Na última semana, o mundo viu novamente cenas lamentáveis de racismo no futebol contra o atacante Vini Jr., do Real Madrid, e o goleiro Caíque, do Ypiranga-RS. De acordo com relatório parcial do Observatório de Discriminação Racial no Futebol, o Brasil registrou 90 casos de racismo em 2022. Durante todo 2021, foram 64 ocorrências. Para debater quais são os fatores que levam a esses ataques racistas e possíveis caminhos para resolver o problema, o Edição do Brasil conversou com o diretor executivo do Observatório, Marcelo Carvalho.
Por que as pessoas continuam cometendo atos racistas nos estádios de futebol?
No passado, a gente tinha na cultura do Brasil que o estádio era um lugar para despejar o nosso ódio e frustração. O futebol brasileiro conviveu com isso por muitos anos e encarou como algo normal. Depois de um tempo é que começamos a discutir as coisas que não são mais aceitas nesse ambiente. Mas, muita gente ainda tem essa cultura enraizada e com o pensamento de que se fizer um ato racista no meio da multidão, não será identificada. Infelizmente, a maioria dos casos não são punidos, o que passa essa sensação de impunidade.
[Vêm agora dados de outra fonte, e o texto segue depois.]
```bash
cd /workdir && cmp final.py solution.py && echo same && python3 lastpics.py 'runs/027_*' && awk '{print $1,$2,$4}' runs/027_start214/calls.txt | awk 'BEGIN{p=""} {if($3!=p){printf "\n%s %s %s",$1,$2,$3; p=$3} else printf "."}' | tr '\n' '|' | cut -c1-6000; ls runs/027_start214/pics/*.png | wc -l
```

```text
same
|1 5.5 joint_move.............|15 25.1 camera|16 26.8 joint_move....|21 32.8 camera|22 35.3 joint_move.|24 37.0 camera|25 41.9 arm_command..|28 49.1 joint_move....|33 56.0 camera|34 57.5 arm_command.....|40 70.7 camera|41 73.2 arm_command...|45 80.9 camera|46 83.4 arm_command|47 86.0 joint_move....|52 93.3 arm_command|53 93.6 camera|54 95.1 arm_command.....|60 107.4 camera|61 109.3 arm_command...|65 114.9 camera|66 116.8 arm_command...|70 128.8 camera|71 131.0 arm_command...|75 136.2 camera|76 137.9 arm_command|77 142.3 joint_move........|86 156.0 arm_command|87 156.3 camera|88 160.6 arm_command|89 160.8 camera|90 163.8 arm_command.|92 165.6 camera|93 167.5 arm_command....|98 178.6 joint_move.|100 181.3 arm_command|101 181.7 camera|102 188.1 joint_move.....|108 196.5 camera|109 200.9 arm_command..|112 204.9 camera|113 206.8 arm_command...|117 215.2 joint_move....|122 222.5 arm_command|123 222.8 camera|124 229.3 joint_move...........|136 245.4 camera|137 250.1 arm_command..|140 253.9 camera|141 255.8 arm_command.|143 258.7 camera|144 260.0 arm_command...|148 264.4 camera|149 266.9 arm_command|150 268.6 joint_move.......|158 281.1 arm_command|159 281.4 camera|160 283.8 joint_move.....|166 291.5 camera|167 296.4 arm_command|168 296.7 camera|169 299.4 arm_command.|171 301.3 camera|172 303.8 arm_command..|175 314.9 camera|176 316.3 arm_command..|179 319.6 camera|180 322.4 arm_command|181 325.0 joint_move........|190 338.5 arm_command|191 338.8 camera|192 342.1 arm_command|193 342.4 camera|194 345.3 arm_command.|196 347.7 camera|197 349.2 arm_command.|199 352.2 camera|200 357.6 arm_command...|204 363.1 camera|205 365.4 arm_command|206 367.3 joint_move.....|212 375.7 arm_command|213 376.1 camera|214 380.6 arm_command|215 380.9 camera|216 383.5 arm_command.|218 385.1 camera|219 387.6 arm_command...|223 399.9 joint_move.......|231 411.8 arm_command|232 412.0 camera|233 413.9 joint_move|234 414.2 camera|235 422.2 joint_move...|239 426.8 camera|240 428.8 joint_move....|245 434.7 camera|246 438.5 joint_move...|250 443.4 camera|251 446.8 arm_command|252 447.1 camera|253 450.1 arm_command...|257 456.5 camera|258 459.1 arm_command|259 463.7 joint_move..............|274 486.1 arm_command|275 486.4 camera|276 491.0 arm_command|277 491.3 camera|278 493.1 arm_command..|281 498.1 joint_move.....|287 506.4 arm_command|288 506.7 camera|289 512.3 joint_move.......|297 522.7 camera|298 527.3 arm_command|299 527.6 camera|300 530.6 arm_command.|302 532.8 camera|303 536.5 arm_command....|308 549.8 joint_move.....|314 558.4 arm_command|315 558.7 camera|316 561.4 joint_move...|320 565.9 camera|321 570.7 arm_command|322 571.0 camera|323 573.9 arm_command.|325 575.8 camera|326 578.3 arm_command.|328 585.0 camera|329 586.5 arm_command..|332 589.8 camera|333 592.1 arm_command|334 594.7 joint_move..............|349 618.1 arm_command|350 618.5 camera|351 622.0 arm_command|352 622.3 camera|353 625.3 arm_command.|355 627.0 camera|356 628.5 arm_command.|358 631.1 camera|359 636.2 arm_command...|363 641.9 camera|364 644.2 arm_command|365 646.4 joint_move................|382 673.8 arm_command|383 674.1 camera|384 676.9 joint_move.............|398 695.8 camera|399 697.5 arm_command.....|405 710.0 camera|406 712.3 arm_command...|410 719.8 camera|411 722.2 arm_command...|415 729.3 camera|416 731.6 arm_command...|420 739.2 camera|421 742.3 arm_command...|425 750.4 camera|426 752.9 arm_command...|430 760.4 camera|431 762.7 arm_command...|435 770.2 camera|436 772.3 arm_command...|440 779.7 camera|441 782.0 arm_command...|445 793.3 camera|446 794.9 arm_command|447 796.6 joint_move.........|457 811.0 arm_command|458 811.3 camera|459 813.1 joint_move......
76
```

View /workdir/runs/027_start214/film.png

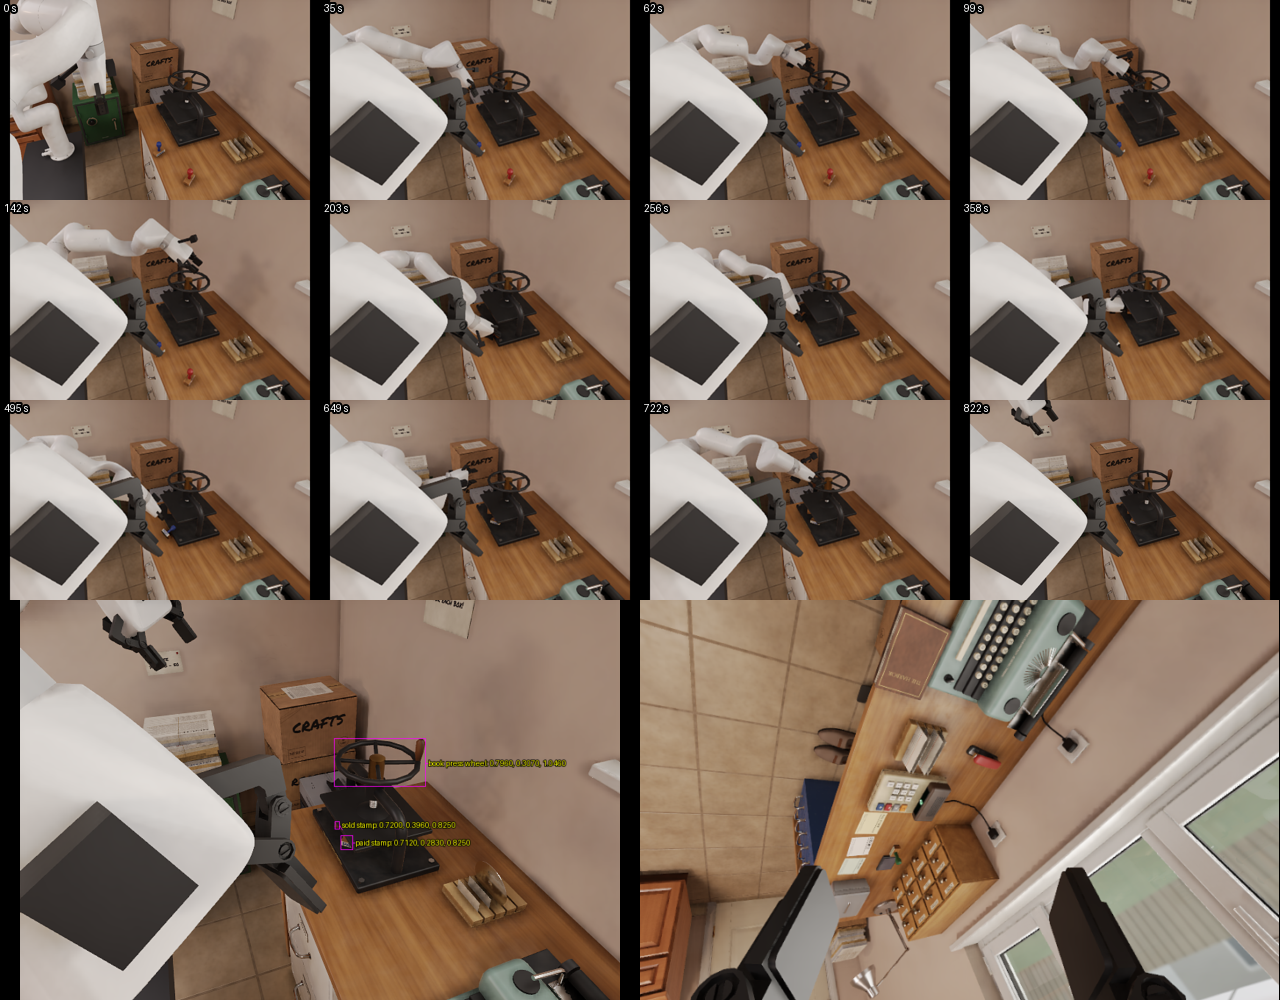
Como você avalia o comportamento dos jogadores perante a situação?
O comportamento dos jogadores vem mudando. Existe uma quebra desse silenciamento. Antes, eles se calavam quando acontecia um ato racista. Uma frase que muitos disseram era “o que acontece em campo, morre no campo”. Muitas vezes, os atletas pensavam dessa forma. Hoje, estão entendendo que racismo é crime e deve ser denunciado.
Após o início das publicações do relatório, os casos registrados no Brasil passaram a ter punições?
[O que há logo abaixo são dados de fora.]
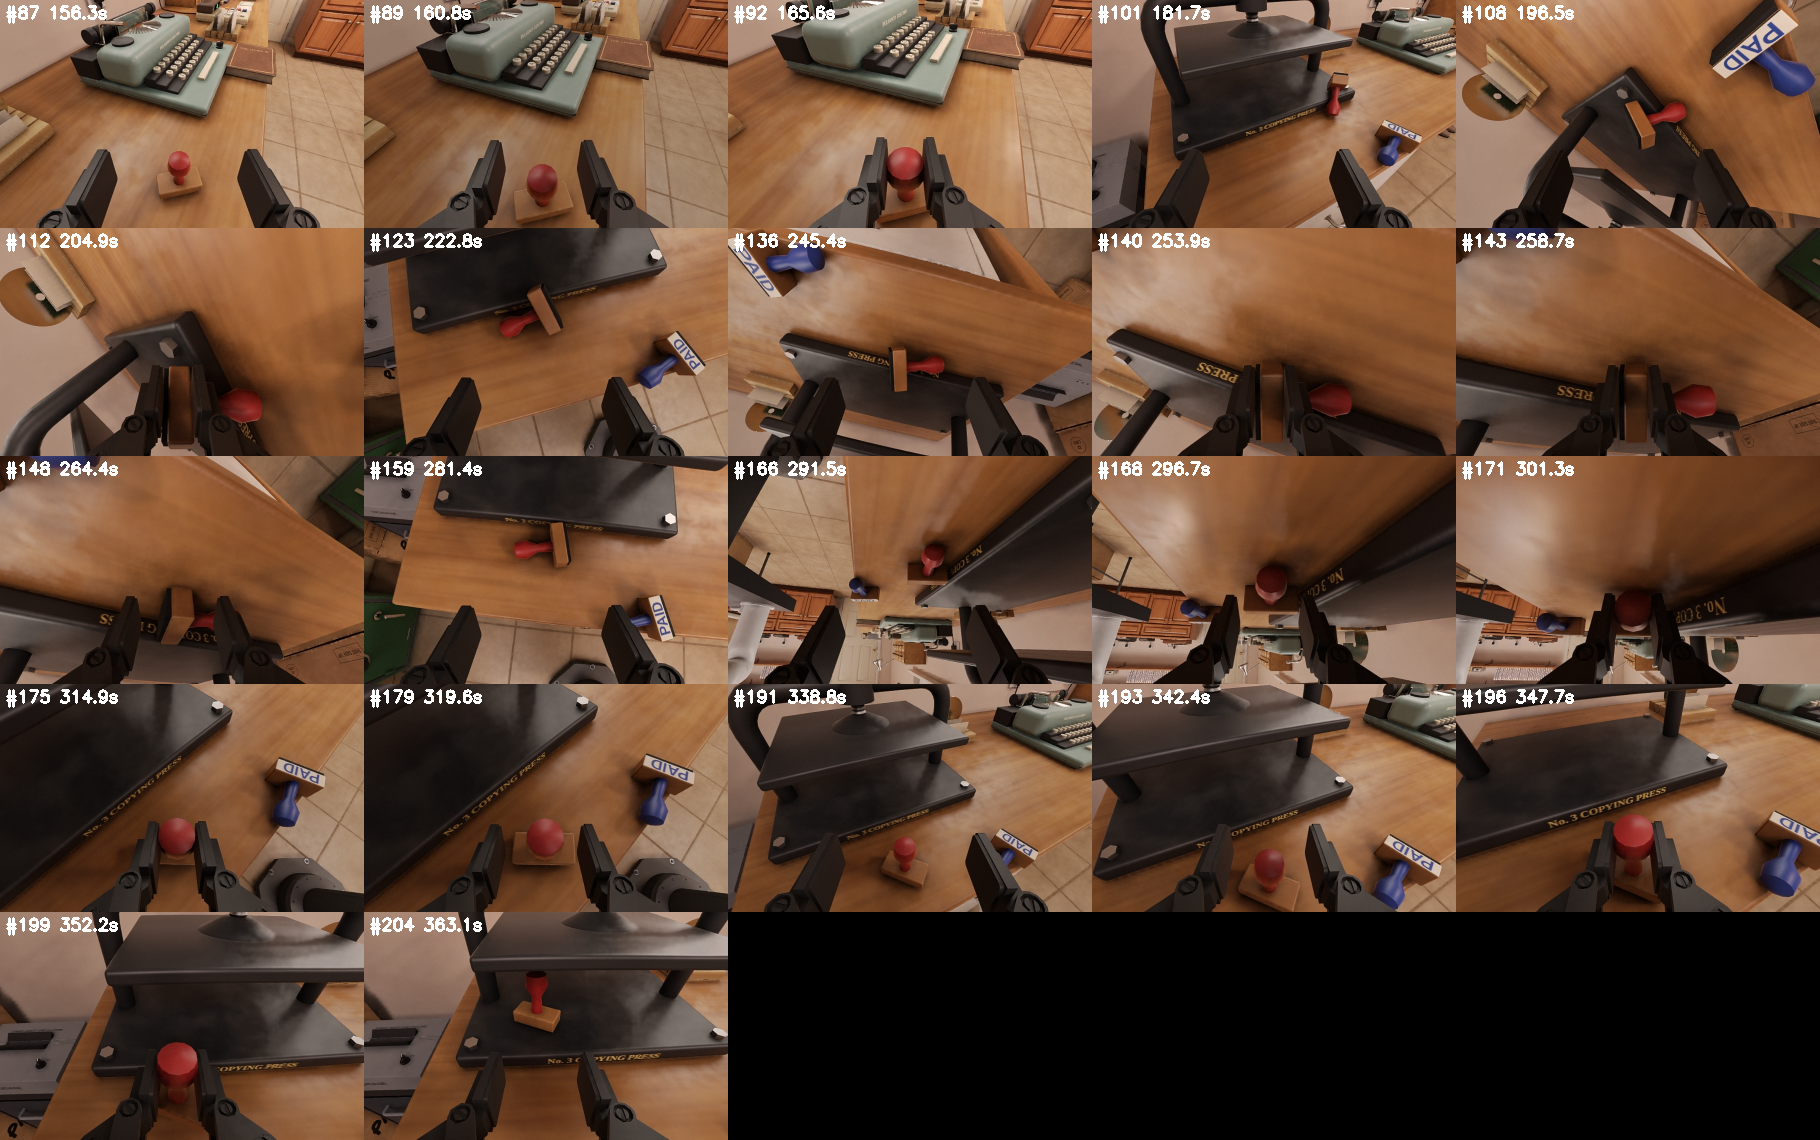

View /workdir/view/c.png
Não teve punição severa, mas foi mais publicizado. A sociedade passou a debater mais sobre o racismo. Atualmente, essa pauta está presente nos clubes e entidades esportivas, visto que não sabem se deve punir o torcedor ou o clube, quando um ato de racismo acontece. Houve a sanção da lei equiparando a injúria racial ao racismo e prevendo uma punição maior, quando o ataque racista é cometido no estádio de futebol. Tivemos várias ações sendo tomadas, agora precisamos que tudo funcione na prática. Essa é a grande questão.
Em sua opinião, a FIFA está demorando para tomar medidas drásticas?
Em 2019, a Federação Internacional de Futebol (FIFA) lançou um novo código prevendo ações de combate ao racismo. Nele, tem uma ação de três passos. Quando um caso de racismo acontece no estádio, o árbitro para o jogo. Em um segundo momento, ele interrompe a partida e comunica no sistema de som do estádio que, se repetir os atos racistas, o jogo será encerrado. No terceiro passo, a partida é terminada e o time dos torcedores racistas sai como derrotado. A FIFA fez isso e achou que estava resolvido o problema, porém, a regra não é aplicada. O que temos visto é que o jogador que denuncia acaba sendo punido. A Federação precisa rever as ações, porque não estão funcionando.
É necessária também uma mudança na sociedade para acabar com o racismo no esporte?
Essa mudança é muito necessária, porque nós temos lei e instrumentos de punição, mas não tem ninguém preso por esse crime no Brasil. Precisamos punir de fato, para que outras pessoas se sintam intimidadas a não cometer o ato racista.